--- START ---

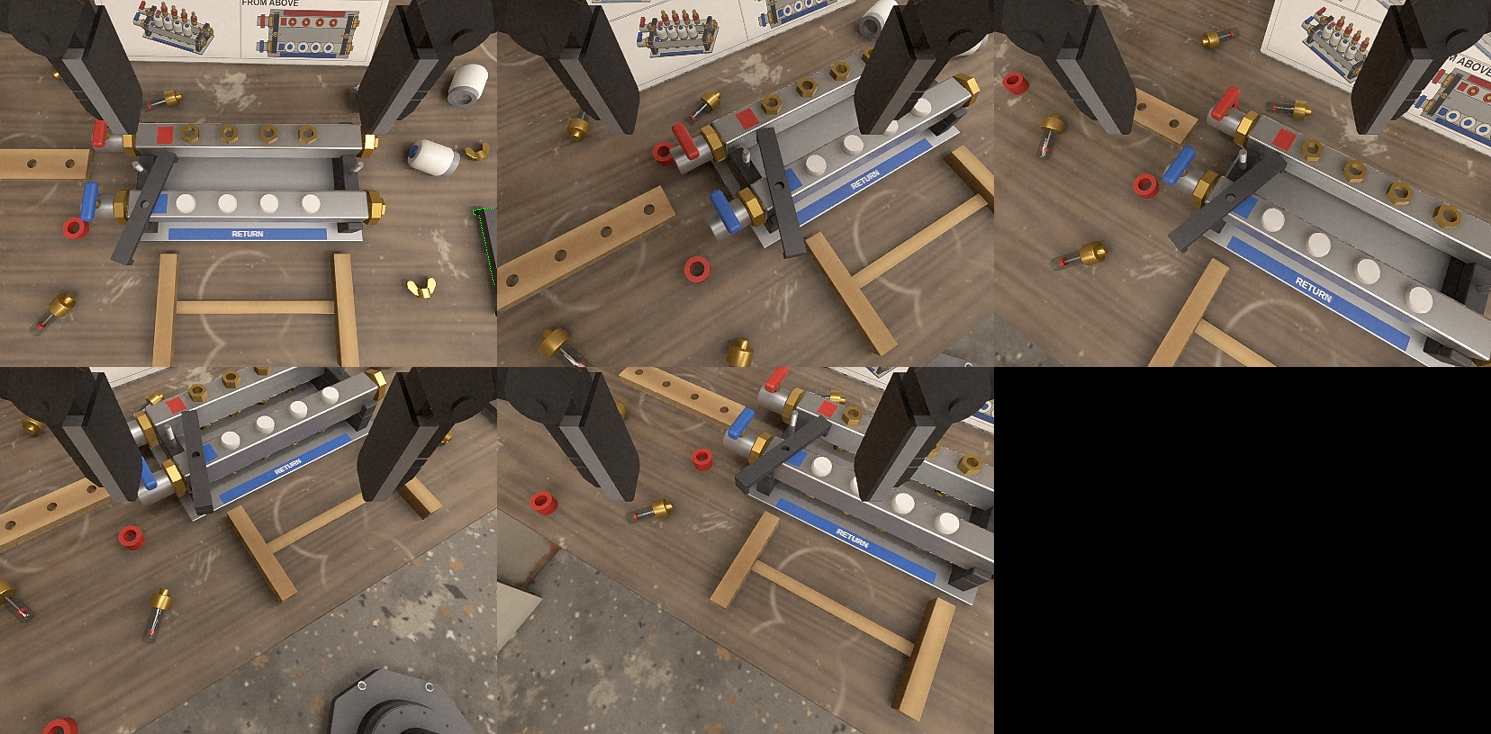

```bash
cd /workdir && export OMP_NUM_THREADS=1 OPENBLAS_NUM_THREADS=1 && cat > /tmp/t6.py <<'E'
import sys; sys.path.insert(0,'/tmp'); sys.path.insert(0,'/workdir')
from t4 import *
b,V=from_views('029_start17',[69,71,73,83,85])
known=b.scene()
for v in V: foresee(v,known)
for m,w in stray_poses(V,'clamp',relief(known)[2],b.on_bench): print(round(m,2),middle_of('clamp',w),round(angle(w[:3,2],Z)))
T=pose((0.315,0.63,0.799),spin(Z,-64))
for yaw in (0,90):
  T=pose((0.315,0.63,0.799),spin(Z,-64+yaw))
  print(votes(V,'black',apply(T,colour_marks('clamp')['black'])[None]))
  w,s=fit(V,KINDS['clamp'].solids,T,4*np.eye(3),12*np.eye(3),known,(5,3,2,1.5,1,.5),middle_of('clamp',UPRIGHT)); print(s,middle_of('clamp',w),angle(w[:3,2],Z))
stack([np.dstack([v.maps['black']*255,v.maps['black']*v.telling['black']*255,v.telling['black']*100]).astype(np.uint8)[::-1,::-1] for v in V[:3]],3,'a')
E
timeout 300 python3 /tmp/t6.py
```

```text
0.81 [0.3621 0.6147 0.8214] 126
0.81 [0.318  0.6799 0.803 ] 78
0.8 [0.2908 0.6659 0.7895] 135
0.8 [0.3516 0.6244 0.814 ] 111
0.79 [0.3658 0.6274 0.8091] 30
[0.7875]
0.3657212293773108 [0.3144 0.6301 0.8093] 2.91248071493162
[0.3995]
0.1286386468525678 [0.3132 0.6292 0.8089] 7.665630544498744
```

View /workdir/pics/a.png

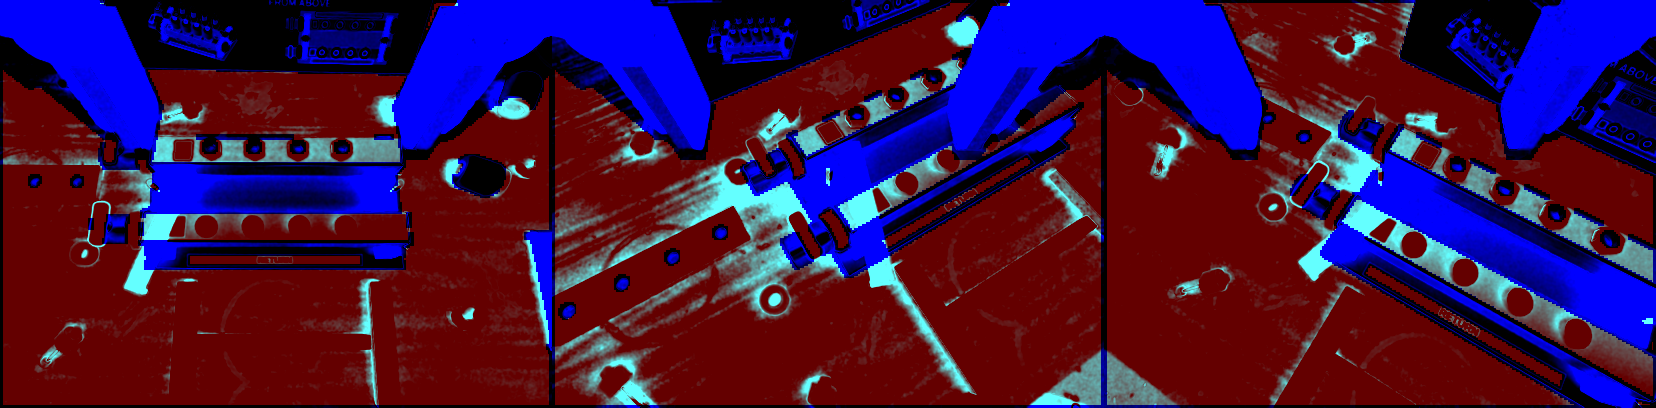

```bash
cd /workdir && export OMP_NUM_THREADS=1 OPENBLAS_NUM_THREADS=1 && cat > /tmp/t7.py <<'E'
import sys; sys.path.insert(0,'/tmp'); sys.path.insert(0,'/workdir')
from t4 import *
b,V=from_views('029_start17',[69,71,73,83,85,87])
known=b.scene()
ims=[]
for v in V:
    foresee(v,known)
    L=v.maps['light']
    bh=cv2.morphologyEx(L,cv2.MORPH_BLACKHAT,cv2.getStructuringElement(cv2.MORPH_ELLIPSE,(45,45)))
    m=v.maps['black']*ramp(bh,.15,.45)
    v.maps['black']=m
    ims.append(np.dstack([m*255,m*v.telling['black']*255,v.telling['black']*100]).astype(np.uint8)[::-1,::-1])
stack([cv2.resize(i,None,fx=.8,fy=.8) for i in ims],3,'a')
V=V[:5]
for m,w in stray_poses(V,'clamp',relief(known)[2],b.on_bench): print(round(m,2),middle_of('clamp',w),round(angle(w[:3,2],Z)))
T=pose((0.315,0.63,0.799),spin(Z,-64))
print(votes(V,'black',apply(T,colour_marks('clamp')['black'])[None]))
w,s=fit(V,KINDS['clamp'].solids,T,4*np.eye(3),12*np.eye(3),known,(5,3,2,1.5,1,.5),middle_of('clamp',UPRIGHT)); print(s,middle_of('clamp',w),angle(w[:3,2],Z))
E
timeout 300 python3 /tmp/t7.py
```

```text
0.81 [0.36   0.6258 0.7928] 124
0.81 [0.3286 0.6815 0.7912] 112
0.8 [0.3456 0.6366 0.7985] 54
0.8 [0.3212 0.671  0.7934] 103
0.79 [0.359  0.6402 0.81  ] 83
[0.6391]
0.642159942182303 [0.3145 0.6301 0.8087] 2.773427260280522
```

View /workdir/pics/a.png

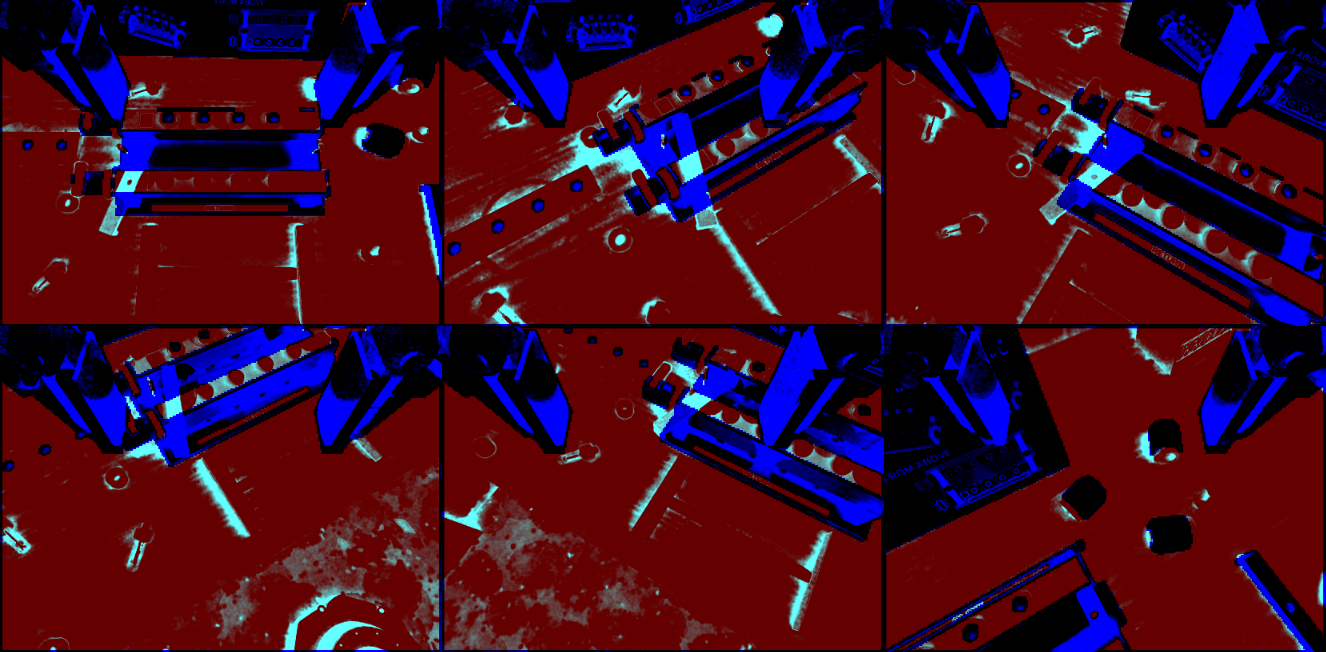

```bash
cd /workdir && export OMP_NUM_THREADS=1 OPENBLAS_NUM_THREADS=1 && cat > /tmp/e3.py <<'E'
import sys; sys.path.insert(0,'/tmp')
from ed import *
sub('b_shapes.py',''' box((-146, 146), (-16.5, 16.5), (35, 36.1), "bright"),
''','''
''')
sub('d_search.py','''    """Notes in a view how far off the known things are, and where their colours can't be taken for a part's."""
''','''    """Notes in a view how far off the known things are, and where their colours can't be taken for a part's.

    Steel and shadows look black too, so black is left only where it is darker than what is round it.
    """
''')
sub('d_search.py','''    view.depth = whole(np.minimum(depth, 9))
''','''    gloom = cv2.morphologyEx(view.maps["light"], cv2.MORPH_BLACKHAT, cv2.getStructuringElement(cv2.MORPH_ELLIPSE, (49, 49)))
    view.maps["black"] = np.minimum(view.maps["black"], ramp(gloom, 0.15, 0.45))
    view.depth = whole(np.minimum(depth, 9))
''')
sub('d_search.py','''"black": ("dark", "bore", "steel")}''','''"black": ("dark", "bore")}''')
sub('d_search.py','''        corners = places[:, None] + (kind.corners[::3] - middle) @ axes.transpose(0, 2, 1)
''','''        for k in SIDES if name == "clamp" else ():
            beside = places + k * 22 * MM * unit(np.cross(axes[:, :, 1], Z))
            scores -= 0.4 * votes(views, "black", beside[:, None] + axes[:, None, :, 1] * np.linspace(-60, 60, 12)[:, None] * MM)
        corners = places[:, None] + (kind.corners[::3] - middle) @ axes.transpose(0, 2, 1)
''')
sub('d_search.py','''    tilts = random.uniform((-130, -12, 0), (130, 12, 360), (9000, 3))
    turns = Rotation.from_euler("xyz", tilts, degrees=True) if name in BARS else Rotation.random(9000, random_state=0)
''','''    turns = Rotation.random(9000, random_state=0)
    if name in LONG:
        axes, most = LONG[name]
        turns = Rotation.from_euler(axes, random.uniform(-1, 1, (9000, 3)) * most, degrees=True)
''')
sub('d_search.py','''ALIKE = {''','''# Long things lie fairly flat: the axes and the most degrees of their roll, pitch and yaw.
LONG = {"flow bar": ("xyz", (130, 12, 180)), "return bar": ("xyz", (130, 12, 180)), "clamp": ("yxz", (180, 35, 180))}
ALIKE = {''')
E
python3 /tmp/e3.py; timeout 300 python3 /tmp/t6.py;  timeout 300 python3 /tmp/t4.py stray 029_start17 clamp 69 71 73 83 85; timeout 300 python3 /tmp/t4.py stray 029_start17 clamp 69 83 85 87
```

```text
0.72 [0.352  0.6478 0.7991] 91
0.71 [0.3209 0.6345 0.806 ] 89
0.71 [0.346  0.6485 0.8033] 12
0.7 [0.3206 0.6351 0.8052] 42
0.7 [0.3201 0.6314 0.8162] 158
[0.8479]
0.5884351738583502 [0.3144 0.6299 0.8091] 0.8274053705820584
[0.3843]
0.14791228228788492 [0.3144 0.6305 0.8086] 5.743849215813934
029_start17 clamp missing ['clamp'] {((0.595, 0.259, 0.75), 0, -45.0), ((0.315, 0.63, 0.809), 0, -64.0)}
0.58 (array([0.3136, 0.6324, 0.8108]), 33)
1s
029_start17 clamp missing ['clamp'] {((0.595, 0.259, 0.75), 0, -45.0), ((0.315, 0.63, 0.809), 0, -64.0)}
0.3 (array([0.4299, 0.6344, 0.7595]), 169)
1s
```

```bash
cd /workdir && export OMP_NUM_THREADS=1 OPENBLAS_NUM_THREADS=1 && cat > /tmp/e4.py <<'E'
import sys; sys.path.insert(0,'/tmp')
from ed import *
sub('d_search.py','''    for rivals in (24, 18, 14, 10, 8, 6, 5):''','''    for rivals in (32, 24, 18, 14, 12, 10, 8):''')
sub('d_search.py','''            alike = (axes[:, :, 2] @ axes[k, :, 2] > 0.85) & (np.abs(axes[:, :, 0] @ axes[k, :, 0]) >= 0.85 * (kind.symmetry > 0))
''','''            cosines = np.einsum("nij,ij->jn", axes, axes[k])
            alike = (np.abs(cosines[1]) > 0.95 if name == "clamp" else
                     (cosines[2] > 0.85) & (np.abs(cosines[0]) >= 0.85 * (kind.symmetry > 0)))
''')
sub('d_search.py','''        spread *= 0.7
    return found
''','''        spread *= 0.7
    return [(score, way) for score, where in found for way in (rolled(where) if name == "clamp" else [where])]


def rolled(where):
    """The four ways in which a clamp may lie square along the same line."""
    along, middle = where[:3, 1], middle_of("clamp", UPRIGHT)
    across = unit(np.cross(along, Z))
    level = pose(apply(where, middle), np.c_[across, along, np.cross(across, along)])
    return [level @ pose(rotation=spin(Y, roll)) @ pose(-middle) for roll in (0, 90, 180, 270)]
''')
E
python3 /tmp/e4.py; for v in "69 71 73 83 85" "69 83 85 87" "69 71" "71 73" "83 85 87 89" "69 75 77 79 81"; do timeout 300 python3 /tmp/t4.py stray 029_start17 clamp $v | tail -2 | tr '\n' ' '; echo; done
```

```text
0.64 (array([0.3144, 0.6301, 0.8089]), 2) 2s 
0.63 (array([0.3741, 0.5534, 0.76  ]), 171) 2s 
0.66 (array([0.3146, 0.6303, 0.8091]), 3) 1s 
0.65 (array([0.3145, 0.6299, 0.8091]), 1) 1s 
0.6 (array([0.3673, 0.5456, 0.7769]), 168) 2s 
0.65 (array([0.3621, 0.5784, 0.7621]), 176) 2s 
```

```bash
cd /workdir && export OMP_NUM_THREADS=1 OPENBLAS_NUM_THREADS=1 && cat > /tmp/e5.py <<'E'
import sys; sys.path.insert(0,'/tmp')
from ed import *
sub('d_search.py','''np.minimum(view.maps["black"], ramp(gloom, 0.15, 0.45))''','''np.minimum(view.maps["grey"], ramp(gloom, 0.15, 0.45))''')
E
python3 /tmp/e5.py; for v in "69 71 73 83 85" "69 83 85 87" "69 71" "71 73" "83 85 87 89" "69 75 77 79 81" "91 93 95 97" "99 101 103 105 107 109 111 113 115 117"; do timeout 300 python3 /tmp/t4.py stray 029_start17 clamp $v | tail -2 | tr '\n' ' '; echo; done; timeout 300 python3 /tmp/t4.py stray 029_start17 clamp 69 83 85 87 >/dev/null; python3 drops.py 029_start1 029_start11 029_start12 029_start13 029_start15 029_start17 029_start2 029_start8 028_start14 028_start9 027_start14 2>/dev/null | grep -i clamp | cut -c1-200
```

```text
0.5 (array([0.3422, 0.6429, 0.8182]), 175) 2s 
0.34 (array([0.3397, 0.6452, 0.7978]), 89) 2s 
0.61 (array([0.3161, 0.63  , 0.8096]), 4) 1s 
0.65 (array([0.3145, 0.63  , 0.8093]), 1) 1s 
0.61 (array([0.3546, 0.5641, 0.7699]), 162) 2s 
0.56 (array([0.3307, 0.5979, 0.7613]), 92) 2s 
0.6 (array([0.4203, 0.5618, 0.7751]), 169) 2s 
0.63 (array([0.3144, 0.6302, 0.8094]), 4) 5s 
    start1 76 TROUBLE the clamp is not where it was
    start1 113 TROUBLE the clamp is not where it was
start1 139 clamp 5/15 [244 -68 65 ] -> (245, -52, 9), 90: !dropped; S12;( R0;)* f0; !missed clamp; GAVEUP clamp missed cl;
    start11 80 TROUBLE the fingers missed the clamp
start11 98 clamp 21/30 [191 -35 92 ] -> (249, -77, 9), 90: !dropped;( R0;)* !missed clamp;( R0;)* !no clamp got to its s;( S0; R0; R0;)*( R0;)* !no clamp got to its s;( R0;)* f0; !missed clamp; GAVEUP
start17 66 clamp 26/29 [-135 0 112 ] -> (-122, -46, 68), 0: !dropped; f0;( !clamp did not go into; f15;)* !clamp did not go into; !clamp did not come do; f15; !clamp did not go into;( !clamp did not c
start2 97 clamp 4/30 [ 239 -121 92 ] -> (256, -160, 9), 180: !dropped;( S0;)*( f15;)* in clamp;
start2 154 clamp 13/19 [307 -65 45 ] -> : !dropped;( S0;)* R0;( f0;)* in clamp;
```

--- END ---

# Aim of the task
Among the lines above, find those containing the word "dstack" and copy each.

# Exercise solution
stack([np.dstack([v.maps['black']*255,v.maps['black']*v.telling['black']*255,v.telling['black']*100]).astype(np.uint8)[::-1,::-1] for v in V[:3]],3,'a')
    ims.append(np.dstack([m*255,m*v.telling['black']*255,v.telling['black']*100]).astype(np.uint8)[::-1,::-1])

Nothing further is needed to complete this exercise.